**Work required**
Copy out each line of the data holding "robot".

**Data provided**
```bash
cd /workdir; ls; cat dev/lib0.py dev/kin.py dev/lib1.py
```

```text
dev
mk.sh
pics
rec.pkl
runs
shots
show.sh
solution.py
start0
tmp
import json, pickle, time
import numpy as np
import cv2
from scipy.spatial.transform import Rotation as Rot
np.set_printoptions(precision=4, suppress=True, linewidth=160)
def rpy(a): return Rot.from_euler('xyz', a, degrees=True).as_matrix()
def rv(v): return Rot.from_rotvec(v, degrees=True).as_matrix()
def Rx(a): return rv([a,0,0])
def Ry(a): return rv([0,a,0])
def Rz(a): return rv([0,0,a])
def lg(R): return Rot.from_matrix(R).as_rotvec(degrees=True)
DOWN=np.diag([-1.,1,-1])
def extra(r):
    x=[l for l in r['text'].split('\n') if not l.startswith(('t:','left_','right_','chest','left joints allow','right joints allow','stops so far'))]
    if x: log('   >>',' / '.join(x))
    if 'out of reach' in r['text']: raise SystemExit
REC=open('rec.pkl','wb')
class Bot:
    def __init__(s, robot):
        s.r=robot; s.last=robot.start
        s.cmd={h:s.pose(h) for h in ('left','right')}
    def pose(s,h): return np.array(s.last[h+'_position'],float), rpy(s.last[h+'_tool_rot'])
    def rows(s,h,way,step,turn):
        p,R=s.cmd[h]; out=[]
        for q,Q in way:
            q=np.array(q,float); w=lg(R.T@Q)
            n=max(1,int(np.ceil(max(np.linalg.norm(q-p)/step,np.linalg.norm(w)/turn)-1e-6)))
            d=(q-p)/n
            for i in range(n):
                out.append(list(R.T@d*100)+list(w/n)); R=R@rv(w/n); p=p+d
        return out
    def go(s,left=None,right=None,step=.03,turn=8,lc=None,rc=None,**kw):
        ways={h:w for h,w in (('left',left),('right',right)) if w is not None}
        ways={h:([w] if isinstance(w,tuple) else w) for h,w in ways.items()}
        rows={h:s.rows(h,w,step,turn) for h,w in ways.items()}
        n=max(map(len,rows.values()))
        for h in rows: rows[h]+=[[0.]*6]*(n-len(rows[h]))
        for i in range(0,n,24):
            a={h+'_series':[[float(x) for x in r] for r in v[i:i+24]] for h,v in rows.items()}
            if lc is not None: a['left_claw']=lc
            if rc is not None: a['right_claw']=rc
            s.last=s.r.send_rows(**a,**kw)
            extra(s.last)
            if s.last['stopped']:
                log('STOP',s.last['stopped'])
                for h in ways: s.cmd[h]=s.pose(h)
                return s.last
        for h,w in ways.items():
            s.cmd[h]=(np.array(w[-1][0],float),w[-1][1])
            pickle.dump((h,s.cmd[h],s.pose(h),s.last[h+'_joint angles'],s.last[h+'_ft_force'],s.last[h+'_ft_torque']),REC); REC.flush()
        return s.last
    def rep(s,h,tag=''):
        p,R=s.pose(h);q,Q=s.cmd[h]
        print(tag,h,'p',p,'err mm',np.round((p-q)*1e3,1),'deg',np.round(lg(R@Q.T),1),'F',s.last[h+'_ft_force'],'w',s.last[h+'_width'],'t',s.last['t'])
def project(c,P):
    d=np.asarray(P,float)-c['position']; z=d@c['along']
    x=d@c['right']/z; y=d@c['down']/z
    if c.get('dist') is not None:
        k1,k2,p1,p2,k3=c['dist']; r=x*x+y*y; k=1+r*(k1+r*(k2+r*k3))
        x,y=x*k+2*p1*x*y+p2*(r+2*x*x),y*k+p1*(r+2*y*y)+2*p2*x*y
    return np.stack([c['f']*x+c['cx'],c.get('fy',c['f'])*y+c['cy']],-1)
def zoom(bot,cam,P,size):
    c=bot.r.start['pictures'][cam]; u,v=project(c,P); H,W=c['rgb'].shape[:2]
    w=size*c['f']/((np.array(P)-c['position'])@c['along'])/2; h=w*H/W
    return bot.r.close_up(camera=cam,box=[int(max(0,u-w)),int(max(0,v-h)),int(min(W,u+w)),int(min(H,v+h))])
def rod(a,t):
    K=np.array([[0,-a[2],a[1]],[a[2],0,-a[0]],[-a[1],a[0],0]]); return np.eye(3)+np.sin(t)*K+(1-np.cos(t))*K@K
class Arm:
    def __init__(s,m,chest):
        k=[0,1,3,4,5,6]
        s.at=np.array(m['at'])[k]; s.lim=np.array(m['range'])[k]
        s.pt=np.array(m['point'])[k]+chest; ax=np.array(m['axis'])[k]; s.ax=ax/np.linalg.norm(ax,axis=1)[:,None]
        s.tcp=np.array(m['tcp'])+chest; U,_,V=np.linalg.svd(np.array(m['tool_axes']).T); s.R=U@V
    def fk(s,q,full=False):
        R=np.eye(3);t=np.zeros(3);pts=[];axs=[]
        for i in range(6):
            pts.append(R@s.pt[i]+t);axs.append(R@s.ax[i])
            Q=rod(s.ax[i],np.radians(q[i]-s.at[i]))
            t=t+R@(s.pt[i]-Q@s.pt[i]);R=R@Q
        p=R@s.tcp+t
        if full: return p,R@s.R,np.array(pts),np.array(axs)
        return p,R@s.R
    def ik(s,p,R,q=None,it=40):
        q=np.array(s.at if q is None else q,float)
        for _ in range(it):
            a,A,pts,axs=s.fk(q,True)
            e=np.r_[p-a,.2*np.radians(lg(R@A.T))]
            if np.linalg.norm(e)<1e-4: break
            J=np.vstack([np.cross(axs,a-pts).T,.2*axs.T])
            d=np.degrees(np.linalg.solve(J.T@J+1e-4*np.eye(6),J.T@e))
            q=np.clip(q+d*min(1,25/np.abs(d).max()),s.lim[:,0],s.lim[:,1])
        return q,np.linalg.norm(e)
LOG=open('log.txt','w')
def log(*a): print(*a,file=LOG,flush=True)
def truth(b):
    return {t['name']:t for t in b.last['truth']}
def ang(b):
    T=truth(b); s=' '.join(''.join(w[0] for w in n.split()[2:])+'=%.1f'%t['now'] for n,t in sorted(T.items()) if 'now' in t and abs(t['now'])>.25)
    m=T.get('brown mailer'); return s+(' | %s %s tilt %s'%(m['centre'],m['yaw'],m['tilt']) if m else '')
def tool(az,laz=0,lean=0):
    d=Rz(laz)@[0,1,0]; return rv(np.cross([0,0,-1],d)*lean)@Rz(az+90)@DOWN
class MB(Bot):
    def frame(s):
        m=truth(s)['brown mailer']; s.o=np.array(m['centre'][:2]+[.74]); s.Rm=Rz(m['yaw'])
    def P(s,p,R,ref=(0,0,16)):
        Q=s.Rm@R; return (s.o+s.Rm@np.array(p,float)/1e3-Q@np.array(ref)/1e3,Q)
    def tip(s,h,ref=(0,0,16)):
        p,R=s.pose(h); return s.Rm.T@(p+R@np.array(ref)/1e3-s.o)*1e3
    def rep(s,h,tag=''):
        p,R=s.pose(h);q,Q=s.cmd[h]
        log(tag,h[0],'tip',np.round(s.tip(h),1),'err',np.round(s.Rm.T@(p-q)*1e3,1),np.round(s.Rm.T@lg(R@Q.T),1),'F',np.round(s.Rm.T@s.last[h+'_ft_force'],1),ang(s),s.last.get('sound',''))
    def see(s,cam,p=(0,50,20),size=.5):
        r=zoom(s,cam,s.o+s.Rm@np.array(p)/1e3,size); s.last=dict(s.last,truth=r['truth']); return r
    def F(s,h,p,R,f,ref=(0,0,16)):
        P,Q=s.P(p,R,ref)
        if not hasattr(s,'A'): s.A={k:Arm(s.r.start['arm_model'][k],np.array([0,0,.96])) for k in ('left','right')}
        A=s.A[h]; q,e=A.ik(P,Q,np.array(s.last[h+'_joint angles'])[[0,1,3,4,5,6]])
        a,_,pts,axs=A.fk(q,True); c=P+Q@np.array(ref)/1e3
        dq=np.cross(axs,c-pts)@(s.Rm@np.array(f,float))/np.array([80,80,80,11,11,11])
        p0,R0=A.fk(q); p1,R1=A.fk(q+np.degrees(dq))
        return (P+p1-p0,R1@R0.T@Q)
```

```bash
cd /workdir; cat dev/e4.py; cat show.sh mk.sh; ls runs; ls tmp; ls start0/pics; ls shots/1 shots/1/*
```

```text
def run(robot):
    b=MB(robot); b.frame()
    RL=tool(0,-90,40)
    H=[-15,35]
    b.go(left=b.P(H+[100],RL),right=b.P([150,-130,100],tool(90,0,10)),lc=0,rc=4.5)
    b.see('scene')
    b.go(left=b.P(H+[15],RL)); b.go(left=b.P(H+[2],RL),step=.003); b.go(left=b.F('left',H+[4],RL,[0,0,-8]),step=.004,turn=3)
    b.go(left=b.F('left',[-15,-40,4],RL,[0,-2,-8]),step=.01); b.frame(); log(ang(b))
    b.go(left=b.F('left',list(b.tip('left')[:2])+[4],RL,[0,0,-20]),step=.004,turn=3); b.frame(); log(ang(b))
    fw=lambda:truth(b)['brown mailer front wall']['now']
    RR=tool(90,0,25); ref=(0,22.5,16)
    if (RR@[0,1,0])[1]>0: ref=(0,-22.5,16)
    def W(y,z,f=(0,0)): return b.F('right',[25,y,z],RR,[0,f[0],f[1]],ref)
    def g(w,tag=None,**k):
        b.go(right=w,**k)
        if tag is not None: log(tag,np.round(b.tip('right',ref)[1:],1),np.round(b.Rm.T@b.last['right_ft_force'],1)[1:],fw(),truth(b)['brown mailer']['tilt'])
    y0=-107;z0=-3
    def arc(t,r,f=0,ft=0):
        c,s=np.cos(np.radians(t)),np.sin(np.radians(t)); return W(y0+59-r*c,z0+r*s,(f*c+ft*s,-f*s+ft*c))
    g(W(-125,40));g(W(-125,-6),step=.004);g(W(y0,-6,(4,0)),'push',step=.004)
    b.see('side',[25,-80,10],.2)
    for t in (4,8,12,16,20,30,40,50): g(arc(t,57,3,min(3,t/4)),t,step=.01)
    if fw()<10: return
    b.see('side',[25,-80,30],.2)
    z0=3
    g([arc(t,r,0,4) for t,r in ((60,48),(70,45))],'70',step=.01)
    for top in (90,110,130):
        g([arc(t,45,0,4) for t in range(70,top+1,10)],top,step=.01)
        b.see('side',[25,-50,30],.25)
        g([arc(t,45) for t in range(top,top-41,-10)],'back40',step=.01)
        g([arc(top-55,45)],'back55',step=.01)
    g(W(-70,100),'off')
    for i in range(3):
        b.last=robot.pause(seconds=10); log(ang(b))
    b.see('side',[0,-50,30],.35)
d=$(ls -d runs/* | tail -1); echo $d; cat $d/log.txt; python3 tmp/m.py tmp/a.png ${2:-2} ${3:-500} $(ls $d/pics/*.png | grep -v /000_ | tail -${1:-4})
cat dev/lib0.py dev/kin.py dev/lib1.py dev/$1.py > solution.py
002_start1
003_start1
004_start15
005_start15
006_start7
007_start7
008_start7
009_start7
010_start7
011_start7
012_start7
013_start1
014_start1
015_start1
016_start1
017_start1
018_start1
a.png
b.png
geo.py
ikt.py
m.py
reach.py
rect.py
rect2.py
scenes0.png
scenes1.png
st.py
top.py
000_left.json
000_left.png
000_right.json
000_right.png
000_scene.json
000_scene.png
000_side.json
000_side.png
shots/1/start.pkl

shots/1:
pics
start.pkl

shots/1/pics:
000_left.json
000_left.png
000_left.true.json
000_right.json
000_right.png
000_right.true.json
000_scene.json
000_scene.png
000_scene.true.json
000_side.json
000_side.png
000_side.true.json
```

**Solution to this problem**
    def __init__(s, robot):
        s.r=robot; s.last=robot.start
def run(robot):
    b=MB(robot); b.frame()
        b.last=robot.pause(seconds=10); log(ang(b))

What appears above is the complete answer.